Vensters van school moeten meer open
De onderwijsinspectie kondigde onlangs aan te gaan controleren of scholen aandacht besteden aan burgerschapsvorming. Volgens C. Giljam biedt burgerschapsvorming tal van kansen om de programma’s van toerusting en vorming in het reformatorisch onderwijs verder te ontwikkelen.

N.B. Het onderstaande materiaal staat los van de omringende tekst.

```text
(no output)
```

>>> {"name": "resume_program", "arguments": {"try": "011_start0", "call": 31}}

Burgerschapsvorming is een actueel thema, tegelijkertijd is het bepaald niet nieuw. Zo wordt in het onderwijs, zij het wellicht onder andere benamingen, zeker aandacht gegeven aan burgerschapsvorming. Welke school voor voortgezet onderwijs zal ontkennen dat men een pedagogische taak heeft naar jongeren toe? Zeker in het reformatorisch onderwijs is er een sterk bewustzijn dat het onderwijs een pedagogische opdracht heeft. Mede daardoor is er bijvoorbeeld veel aandacht voor de toerusting en vorming van onze leerlingen.Wat wel een extra dimensie is bij de discussie over burgerschapsvorming, is het gegeven dat sterk de nadruk wordt gelegd op maatschappelijke problemen, waarbij de school wordt aangesproken op de vraag wat hij hierin kan betekenen. Dit blijkt uit het doel van burgerschapsvorming zoals in de wet omschreven: „bevordering van actief burgerschap en sociale integratie.” Uit de toelichting hierop blijkt dat de minister er waarde aan hecht dat de sociale binding in de samenleving niet afneemt en dat burgers zich betrokken weten bij maatschappelijke verbanden en zich verantwoordelijk weten voor gemeenschapsbelangen.
Identiteit
Het is goed ons te realiseren dat deze doelstelling niet waardevrij is. Juist als reformatorisch onderwijs zullen we moeten erkennen dat burgerschapsvorming een directe relatie heeft met identiteit. Dan kan ons doel niet slechts zijn dat we onze jongeren goed voorbereiden op het democratisch burgerschap. Het gaat erom dat wij onze jongeren leren om als christen te functioneren in de samenleving en dat ze leren daarin te handelen vanuit Bijbelse waarden en normen. Het: „Gij zult liefhebben de Heere uw God met geheel uw hart (…) en de naaste als u zelf”, is ook bij de invulling van burgerschapsvorming richtinggevend. Ten diepste gaat het erom dat onze jongeren leren dat ze wel burgers zijn ín deze wereld, maar niet ván deze wereld.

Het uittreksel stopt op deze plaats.